Member of the Tripura Legislative Assembly
- In office 2003–2008
- Succeeded by: Niranjan Debbarma
- Constituency: Takarjala

Personal details
- Born: Tripura, India
- Party: TIPRA Motha Party
- Other political affiliations: Indian National Congress; Indigenous People's Front of Tripura;
- Spouse: Merry Rupini
- Education: B.A. Arts
- Alma mater: Krishna Kanta Handiqui State Open University, Guwahati

= Rajeshwar Debbarma =

Indian politician from Tripura

Rajeshwar Debbarma is a Tiprasa Indian politician from Tripura and a leader of the Tipra Motha Party (TMP). He was a Member of the Tripura Legislative Assembly from 2003 to 2008 representing Takarjala Assembly Constituency as a candidate of the Indigenous Nationalist Party of Twipra. As of 2025, Debbarma is one of the senior spokesperson of the TMP.

== Political career ==
Rajeshwar Debbarma began his political career as a member of the Indigenous Nationalist Party of Twipra (INPT) in the early 2000s. He was elected as a Member of Legislative Assembly from the Takarjala Constituency.
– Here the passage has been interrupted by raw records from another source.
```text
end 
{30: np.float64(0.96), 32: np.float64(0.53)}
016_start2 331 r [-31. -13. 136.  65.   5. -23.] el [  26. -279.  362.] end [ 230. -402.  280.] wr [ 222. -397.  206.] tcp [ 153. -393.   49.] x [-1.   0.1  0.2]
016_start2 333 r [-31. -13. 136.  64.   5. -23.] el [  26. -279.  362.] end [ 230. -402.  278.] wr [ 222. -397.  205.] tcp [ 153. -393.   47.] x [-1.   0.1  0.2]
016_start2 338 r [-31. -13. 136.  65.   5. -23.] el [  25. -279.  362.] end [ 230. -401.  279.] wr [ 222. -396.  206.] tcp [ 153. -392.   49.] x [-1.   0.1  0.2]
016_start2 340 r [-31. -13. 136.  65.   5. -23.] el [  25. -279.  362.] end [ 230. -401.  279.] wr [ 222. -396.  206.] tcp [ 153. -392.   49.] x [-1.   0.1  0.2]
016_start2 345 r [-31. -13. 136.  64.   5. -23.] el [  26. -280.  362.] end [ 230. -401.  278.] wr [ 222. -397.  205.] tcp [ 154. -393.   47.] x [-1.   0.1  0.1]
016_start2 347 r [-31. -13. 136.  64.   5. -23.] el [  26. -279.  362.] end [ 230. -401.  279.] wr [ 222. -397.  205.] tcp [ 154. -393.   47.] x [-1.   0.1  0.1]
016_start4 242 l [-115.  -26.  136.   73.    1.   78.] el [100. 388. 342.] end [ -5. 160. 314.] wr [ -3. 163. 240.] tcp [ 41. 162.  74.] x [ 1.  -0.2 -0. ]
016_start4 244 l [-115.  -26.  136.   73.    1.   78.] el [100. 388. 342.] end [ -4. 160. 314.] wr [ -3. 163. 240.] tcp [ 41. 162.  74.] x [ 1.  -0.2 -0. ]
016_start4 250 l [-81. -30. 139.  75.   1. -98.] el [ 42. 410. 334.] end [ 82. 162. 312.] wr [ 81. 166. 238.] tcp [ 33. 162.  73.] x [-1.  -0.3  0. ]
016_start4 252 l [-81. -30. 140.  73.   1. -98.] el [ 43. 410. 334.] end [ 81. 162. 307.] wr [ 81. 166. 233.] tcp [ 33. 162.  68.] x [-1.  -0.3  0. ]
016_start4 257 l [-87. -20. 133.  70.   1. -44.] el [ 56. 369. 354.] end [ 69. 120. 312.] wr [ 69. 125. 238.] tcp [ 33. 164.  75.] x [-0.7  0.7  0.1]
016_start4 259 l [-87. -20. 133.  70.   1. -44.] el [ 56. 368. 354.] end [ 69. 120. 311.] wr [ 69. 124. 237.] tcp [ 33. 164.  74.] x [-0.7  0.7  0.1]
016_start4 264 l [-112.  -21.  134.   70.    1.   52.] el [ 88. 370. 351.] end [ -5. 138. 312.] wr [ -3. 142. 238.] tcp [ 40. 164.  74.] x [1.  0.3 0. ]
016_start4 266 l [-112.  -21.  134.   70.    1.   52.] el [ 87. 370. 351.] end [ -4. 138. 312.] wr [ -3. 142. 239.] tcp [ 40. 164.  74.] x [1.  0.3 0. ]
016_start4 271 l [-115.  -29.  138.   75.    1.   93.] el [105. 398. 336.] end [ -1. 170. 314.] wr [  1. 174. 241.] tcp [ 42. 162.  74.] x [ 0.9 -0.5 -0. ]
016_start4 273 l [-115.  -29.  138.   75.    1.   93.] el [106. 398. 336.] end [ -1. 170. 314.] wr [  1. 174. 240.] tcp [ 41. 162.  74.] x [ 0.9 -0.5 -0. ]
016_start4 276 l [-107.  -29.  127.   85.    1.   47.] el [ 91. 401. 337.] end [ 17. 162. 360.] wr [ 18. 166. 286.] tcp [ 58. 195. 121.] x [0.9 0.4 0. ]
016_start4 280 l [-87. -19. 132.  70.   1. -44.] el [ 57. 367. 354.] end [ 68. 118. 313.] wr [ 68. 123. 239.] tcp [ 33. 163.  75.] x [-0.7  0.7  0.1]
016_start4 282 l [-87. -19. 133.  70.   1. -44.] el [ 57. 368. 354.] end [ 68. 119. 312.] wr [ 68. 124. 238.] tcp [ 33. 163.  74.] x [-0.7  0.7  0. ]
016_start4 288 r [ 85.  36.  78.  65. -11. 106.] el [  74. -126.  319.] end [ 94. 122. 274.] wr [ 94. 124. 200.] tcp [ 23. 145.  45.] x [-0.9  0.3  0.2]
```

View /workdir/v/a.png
Rajeshwar joined the Indian National Congress after repeated defeats of the INPT in subsequent elections. He joined the Bharatiya Janata Party after it came to power in 2018.

However, Rajeshwar quit the BJP in 2019 in protest against the controversial Citizenship (Amendment) Act, 2019. Rajeshwar then joined the TIPRA, having worked with its founder Pradyot Bikram Manikya Deb Barma over the years. He was appointed as political secretary and has been one of the top advisors in the party.